Wednesday, April 10, 2013

The Lady's not for turning












This entry is prompted by Margaret Thatcher’s death this week but it could and should have been written many years ago, in fact at any time she relinquished power in November 1990.

Much debate is now taking place about Maggie’s legacy and in the discussion there’s quite definitely no in-between ground – you either loved her or you hated her. For my part I hated her.

It’s always worth analysing all your strong sentiments so on this one, here goes.

My early dislike for the Iron Lady came from simple and evident factors – her arrogant personality, her dogged yet fool-hardy determination in dealing with the Hunger Strikes in Northern Ireland, her warmongering in the Falklands. Not long before she sent 258 British sons to their death in the South Atlantic, she was notoriously seen on television weeping over the plight of her own son who had got lost in the Sahara Desert while competing in the Paris-Dakar rally. Both instances resulted in the mobilisation of air forces to bring a “satisfactory” conclusion.

My other reasons for hating Maggie took longer to manifest – her role in the cover-up of the Hillsborough tragedy and her positioning with regard to football fans (and other lower-cast sections of society like the miners) was snobbish, contemptuous and bordering on racist.

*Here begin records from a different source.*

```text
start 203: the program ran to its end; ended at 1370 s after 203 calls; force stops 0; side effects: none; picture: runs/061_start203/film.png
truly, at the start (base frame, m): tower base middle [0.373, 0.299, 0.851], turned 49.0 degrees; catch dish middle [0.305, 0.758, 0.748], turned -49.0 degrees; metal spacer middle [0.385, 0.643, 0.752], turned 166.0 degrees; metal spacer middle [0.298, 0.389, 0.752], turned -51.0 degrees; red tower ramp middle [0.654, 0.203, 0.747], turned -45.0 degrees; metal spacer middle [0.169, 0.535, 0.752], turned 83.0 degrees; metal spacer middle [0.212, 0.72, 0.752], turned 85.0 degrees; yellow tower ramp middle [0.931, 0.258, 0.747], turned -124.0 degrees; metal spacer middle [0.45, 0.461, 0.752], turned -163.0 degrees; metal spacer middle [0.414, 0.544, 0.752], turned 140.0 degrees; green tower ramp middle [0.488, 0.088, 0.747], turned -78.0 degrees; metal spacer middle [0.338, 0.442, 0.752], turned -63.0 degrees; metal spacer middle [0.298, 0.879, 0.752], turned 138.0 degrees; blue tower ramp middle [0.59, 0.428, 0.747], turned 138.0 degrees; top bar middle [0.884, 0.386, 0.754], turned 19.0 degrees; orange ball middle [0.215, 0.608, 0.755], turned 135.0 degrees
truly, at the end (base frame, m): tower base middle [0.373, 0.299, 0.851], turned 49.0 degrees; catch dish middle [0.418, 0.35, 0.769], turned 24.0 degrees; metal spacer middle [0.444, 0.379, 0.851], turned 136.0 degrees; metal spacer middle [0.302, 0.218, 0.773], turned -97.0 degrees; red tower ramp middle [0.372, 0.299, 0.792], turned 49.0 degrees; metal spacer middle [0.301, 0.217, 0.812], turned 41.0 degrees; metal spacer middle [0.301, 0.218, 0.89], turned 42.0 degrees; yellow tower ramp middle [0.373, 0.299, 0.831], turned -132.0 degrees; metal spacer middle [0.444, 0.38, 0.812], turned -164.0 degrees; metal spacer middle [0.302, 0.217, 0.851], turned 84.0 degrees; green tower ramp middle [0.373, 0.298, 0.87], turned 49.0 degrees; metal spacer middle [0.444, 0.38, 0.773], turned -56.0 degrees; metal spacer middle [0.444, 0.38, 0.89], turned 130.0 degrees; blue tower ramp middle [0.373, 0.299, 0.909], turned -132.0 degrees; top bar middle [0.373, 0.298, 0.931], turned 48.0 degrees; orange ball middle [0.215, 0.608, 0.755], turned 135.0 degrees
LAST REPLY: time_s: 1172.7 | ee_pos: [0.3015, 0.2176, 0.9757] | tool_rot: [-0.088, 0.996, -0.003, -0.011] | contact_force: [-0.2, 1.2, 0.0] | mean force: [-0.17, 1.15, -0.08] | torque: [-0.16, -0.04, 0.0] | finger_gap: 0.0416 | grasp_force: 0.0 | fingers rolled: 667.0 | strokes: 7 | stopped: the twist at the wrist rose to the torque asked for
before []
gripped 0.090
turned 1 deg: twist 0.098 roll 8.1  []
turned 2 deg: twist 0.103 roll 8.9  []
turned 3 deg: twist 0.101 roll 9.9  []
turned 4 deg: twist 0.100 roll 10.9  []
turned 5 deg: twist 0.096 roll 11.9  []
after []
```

Much of what I have listed to date is what I consider to be personal flaws in her persona, but I would also question her judgement (as opposed to character) on less emotive matters. Her economic policies promoted greed – the Thatcher years were an pre-cursor to the flawed model which we nurtured during the Celtic Tiger – and while they may have brought apparent economic success statistically at that time, they were fundamentally damaging to the longer term functioning of business and indeed society. Many of the UK’s ills are not significantly different from our own at present and much of this damage was as a result on over-dependence on liberalisation of business and deregulation. To give Maggie a bit of credit, she did keep the UK out of the Euro which was a clever decision in retrospect.

So Margaret’s gone and it’s a mark of her impact on society that she got a mention on CD&B. Well done lady, and may you rest in peace. A bit like Charlie Haughey for some of us, her legacy will endure for may years to come, and to my mind for similar reasons.